The discomfort zone for me and, probably, quite a few FP2P readers, is that David characterizes efforts to promote transparency and accountability as a prime example of imposing irrelevant and inappropriate solutions. ‘Much of what lies behind the social accountability theme, like the content of most public sector capacity building, is a projection of solutions derived from experience in OECD countries onto the very different realities of developing countries. In other words, social accountability falls to the critique developed [that] it is profoundly solution-driven.’

I suspect he feels a bit that way (or at least ambivalent) about human rights too – we’ve crossed swords in the past about his apparent infatuation with Rwanda’s Paul Kagame. At least this time he moderated his usual dismissal of civil society organizations, acknowledging their role but adding ‘Civil Society Organizations are contributing to their own marginalization by doing these kinds of things that don’t lead anywhere (eg Transparency & Accountability – sorry about that, IBP).’

The way to fix aid is to really adopt ‘problem-driven iterative adaptation’ (PDIA), which means taking each letter in that clunky acronym seriously. In his view, donors have made more progress on the IA bit (Adaptive Management is all about iteration and adaptation), but have still not bought into problem-driven. The fudge has been ‘issue based’ programmes that say ‘we will use adaptive management techniques to fix governance/health/education’ – DFID’s vaunted SAVI governance programme in Nigeria would fit that bill. David thinks this falls short – what if you want to tackle poor quality education and find out that the real problem is bad roads, failing electricity or a low tax base? You need to be able to follow where the problem leads you.

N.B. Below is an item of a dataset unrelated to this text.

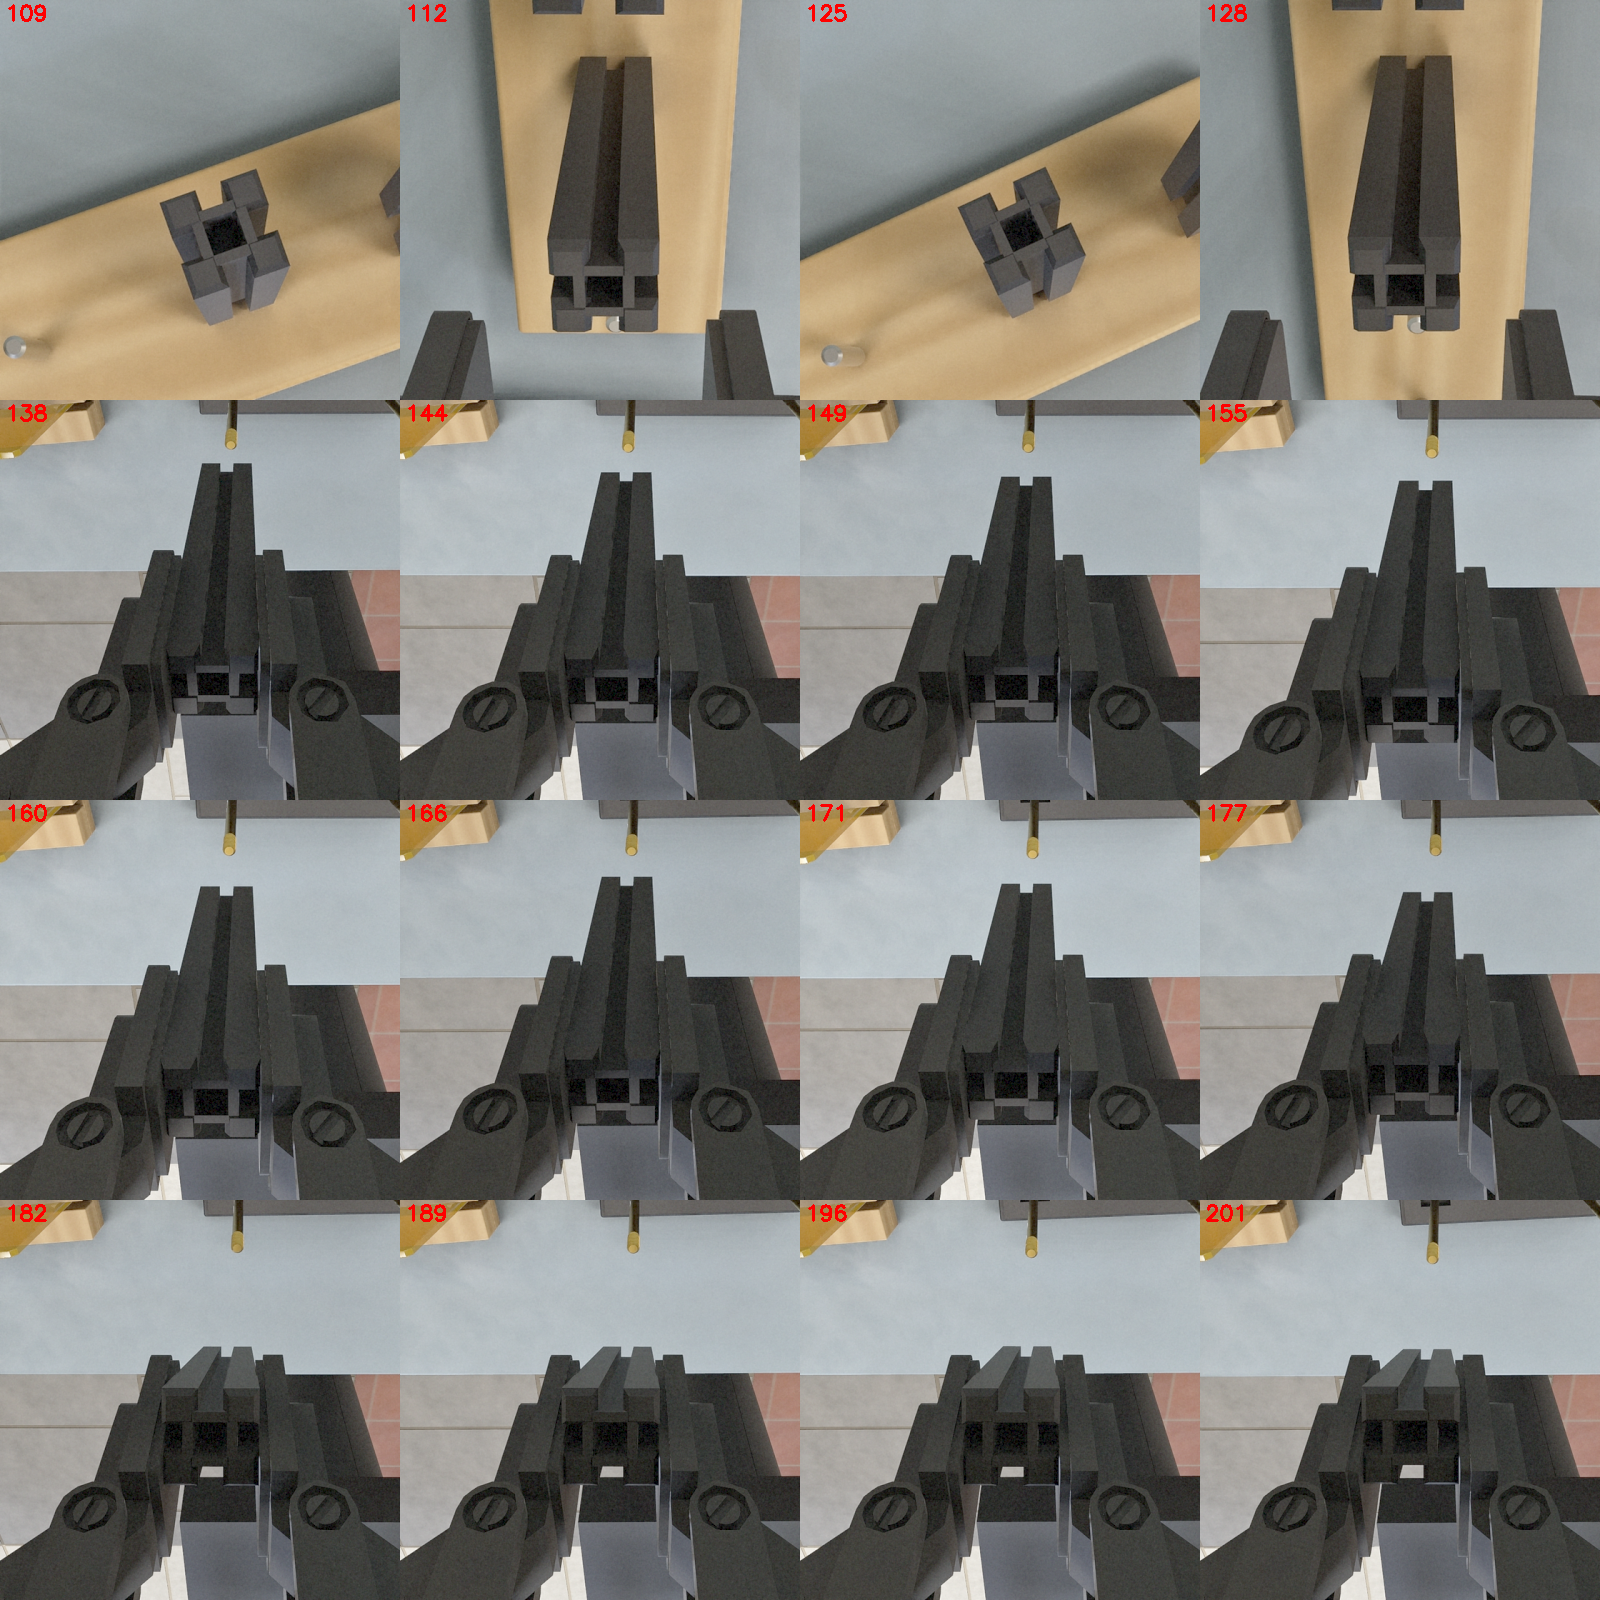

Well fine, but then he’s basically saying aid donors should behave like governments, working across sectors and ministries, making trade-offs etc, which seems pretty impractical. Ironically, his weakest section was about why donors fail to act on this understanding – he puts it down to domestic donor politics and self-serving governance advisers who advocate institutional reform because that’s what they do. He even, true to his iconoclastic streak, advocated scrapping the unfortunately named GOSAC, the DFID governance team that funds lots of his work! But he didn’t really get into the broader realm of ideas and institutions, and in Q&A accepted that some of the most influential drivers of ‘best practice’ reforms are westernised leaders within developing country governments.

Conclusion? David makes people feel uncomfortable, sometimes goes too far, but who cares? In a sector full of groupthink, we need more iconoclasts like him, so I’m very glad he isn’t actually retiring.